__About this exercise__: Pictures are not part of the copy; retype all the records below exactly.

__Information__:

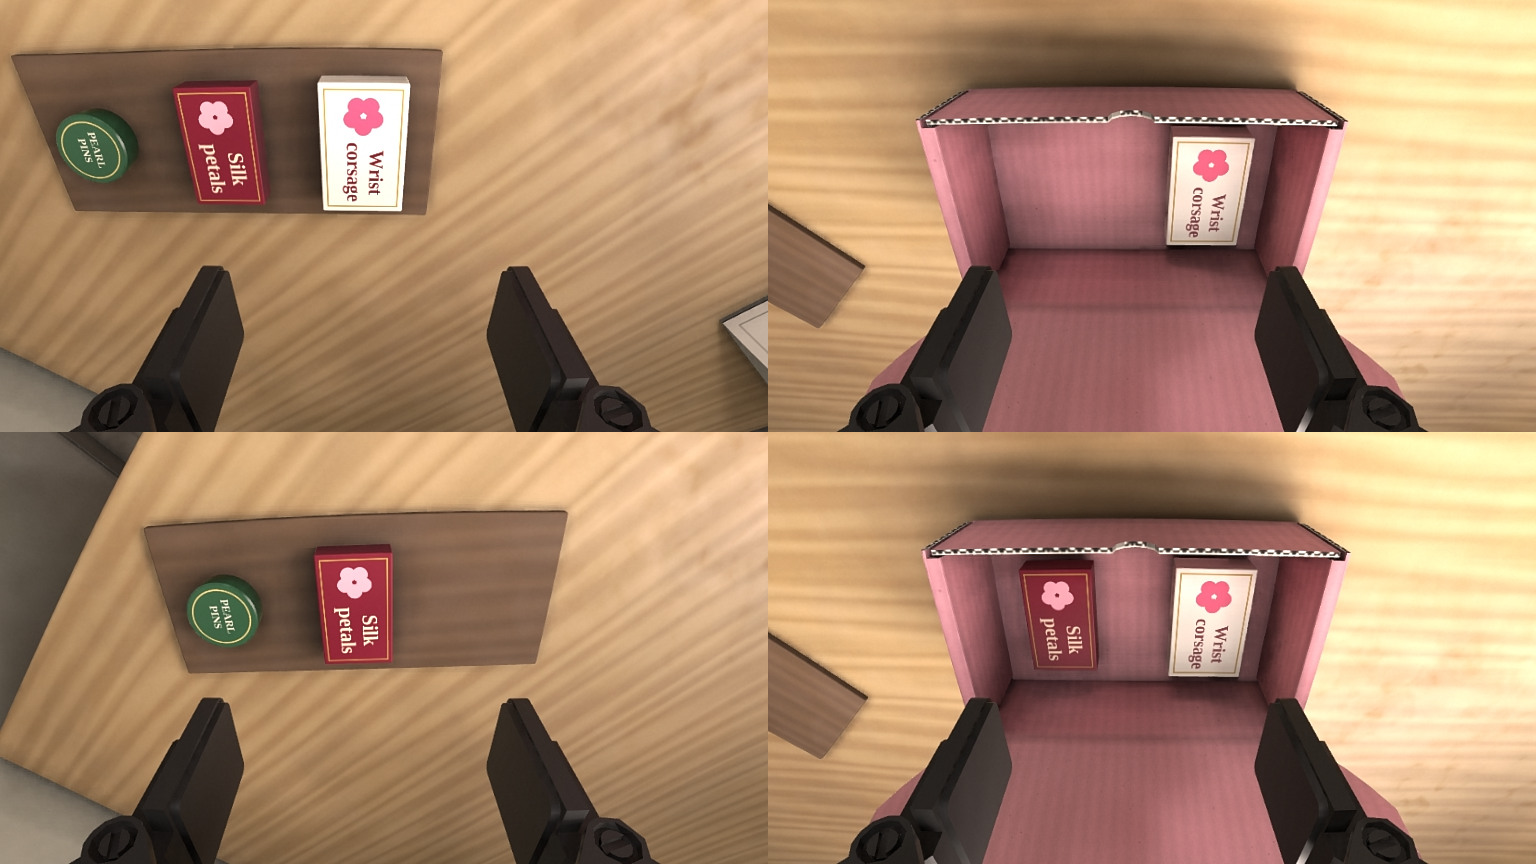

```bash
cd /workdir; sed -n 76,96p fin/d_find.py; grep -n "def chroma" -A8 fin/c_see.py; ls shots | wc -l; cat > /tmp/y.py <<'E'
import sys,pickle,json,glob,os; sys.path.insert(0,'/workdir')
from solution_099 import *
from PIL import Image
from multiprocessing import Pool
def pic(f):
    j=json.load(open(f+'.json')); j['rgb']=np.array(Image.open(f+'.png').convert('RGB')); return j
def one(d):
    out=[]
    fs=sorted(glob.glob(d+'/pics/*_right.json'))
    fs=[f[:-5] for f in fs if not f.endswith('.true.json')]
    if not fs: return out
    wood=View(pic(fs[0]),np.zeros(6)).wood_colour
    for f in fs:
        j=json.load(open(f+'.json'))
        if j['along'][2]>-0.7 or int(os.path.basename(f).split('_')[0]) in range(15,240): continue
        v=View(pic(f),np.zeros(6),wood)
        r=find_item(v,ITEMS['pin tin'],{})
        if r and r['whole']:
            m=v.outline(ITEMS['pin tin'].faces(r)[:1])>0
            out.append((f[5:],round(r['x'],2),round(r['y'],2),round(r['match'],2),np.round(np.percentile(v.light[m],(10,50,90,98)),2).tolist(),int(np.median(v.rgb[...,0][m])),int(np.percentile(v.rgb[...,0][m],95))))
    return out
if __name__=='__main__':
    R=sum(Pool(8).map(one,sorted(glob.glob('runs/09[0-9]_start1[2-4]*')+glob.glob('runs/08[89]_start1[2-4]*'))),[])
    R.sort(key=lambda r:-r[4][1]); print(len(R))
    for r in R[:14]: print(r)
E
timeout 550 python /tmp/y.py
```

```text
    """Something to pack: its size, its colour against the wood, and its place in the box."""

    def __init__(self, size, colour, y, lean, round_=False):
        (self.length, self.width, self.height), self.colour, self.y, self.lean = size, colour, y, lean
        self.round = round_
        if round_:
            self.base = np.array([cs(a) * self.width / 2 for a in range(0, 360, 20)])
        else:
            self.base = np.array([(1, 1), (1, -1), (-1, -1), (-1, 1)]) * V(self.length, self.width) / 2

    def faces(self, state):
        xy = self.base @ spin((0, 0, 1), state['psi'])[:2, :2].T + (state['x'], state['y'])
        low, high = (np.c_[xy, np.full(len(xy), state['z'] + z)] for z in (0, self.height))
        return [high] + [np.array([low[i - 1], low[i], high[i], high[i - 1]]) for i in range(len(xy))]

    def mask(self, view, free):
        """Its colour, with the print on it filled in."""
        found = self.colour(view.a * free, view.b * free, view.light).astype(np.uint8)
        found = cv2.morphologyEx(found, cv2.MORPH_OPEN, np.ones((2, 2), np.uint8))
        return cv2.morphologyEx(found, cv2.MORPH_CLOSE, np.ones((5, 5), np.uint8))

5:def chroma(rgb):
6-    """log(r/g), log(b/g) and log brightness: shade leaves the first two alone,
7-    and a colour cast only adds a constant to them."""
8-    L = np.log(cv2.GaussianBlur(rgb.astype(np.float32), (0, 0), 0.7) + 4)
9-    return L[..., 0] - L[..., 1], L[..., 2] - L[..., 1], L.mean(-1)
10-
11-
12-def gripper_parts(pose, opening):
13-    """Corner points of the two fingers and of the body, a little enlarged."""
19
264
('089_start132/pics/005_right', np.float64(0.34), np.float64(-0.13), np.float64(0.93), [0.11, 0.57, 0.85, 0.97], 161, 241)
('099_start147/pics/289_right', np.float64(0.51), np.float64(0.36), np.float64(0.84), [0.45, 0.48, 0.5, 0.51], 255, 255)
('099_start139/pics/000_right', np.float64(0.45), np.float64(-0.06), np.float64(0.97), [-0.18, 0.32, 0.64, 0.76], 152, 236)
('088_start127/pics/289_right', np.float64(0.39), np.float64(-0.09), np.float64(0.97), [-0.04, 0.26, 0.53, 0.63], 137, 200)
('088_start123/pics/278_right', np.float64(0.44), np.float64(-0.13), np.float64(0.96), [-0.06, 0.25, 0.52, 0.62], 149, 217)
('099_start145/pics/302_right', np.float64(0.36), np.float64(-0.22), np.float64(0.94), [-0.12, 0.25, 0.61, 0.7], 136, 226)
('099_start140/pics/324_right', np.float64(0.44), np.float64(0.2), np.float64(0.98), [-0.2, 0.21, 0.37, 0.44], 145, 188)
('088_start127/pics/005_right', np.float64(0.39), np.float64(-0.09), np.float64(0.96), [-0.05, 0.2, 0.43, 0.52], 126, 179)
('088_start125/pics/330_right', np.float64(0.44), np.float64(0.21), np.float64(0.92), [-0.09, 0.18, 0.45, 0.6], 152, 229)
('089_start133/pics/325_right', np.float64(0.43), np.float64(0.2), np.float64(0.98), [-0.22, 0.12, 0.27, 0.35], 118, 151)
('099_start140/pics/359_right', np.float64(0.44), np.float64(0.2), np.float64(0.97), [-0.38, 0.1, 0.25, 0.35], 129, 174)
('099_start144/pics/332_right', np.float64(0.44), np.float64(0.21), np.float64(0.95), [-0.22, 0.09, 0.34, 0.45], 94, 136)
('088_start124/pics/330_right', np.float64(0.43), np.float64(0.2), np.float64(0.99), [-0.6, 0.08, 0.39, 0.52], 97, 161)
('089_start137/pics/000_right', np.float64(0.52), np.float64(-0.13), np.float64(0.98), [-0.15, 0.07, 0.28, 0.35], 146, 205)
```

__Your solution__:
```bash
cd /workdir; sed -n 76,96p fin/d_find.py; grep -n "def chroma" -A8 fin/c_see.py; ls shots | wc -l; cat > /tmp/y.py <<'E'
import sys,pickle,json,glob,os; sys.path.insert(0,'/workdir')
from solution_099 import *
from PIL import Image
from multiprocessing import Pool
def pic(f):
    j=json.load(open(f+'.json')); j['rgb']=np.array(Image.open(f+'.png').convert('RGB')); return j
def one(d):
    out=[]
    fs=sorted(glob.glob(d+'/pics/*_right.json'))
    fs=[f[:-5] for f in fs if not f.endswith('.true.json')]
    if not fs: return out
    wood=View(pic(fs[0]),np.zeros(6)).wood_colour
    for f in fs:
        j=json.load(open(f+'.json'))
        if j['along'][2]>-0.7 or int(os.path.basename(f).split('_')[0]) in range(15,240): continue
        v=View(pic(f),np.zeros(6),wood)
        r=find_item(v,ITEMS['pin tin'],{})
        if r and r['whole']:
            m=v.outline(ITEMS['pin tin'].faces(r)[:1])>0
            out.append((f[5:],round(r['x'],2),round(r['y'],2),round(r['match'],2),np.round(np.percentile(v.light[m],(10,50,90,98)),2).tolist(),int(np.median(v.rgb[...,0][m])),int(np.percentile(v.rgb[...,0][m],95))))
    return out
if __name__=='__main__':
    R=sum(Pool(8).map(one,sorted(glob.glob('runs/09[0-9]_start1[2-4]*')+glob.glob('runs/08[89]_start1[2-4]*'))),[])
    R.sort(key=lambda r:-r[4][1]); print(len(R))
    for r in R[:14]: print(r)
E
timeout 550 python /tmp/y.py
```

```text
    """Something to pack: its size, its colour against the wood, and its place in the box."""

    def __init__(self, size, colour, y, lean, round_=False):
        (self.length, self.width, self.height), self.colour, self.y, self.lean = size, colour, y, lean
        self.round = round_
        if round_:
            self.base = np.array([cs(a) * self.width / 2 for a in range(0, 360, 20)])
        else:
            self.base = np.array([(1, 1), (1, -1), (-1, -1), (-1, 1)]) * V(self.length, self.width) / 2

    def faces(self, state):
        xy = self.base @ spin((0, 0, 1), state['psi'])[:2, :2].T + (state['x'], state['y'])
        low, high = (np.c_[xy, np.full(len(xy), state['z'] + z)] for z in (0, self.height))
        return [high] + [np.array([low[i - 1], low[i], high[i], high[i - 1]]) for i in range(len(xy))]

    def mask(self, view, free):
        """Its colour, with the print on it filled in."""
        found = self.colour(view.a * free, view.b * free, view.light).astype(np.uint8)
        found = cv2.morphologyEx(found, cv2.MORPH_OPEN, np.ones((2, 2), np.uint8))
        return cv2.morphologyEx(found, cv2.MORPH_CLOSE, np.ones((5, 5), np.uint8))

5:def chroma(rgb):
6-    """log(r/g), log(b/g) and log brightness: shade leaves the first two alone,
7-    and a colour cast only adds a constant to them."""
8-    L = np.log(cv2.GaussianBlur(rgb.astype(np.float32), (0, 0), 0.7) + 4)
9-    return L[..., 0] - L[..., 1], L[..., 2] - L[..., 1], L.mean(-1)
10-
11-
12-def gripper_parts(pose, opening):
13-    """Corner points of the two fingers and of the body, a little enlarged."""
19
264
('089_start132/pics/005_right', np.float64(0.34), np.float64(-0.13), np.float64(0.93), [0.11, 0.57, 0.85, 0.97], 161, 241)
('099_start147/pics/289_right', np.float64(0.51), np.float64(0.36), np.float64(0.84), [0.45, 0.48, 0.5, 0.51], 255, 255)
('099_start139/pics/000_right', np.float64(0.45), np.float64(-0.06), np.float64(0.97), [-0.18, 0.32, 0.64, 0.76], 152, 236)
('088_start127/pics/289_right', np.float64(0.39), np.float64(-0.09), np.float64(0.97), [-0.04, 0.26, 0.53, 0.63], 137, 200)
('088_start123/pics/278_right', np.float64(0.44), np.float64(-0.13), np.float64(0.96), [-0.06, 0.25, 0.52, 0.62], 149, 217)
('099_start145/pics/302_right', np.float64(0.36), np.float64(-0.22), np.float64(0.94), [-0.12, 0.25, 0.61, 0.7], 136, 226)
('099_start140/pics/324_right', np.float64(0.44), np.float64(0.2), np.float64(0.98), [-0.2, 0.21, 0.37, 0.44], 145, 188)
('088_start127/pics/005_right', np.float64(0.39), np.float64(-0.09), np.float64(0.96), [-0.05, 0.2, 0.43, 0.52], 126, 179)
('088_start125/pics/330_right', np.float64(0.44), np.float64(0.21), np.float64(0.92), [-0.09, 0.18, 0.45, 0.6], 152, 229)
('089_start133/pics/325_right', np.float64(0.43), np.float64(0.2), np.float64(0.98), [-0.22, 0.12, 0.27, 0.35], 118, 151)
('099_start140/pics/359_right', np.float64(0.44), np.float64(0.2), np.float64(0.97), [-0.38, 0.1, 0.25, 0.35], 129, 174)
('099_start144/pics/332_right', np.float64(0.44), np.float64(0.21), np.float64(0.95), [-0.22, 0.09, 0.34, 0.45], 94, 136)
('088_start124/pics/330_right', np.float64(0.43), np.float64(0.2), np.float64(0.99), [-0.6, 0.08, 0.39, 0.52], 97, 161)
('089_start137/pics/000_right', np.float64(0.52), np.float64(-0.13), np.float64(0.98), [-0.15, 0.07, 0.28, 0.35], 146, 205)
```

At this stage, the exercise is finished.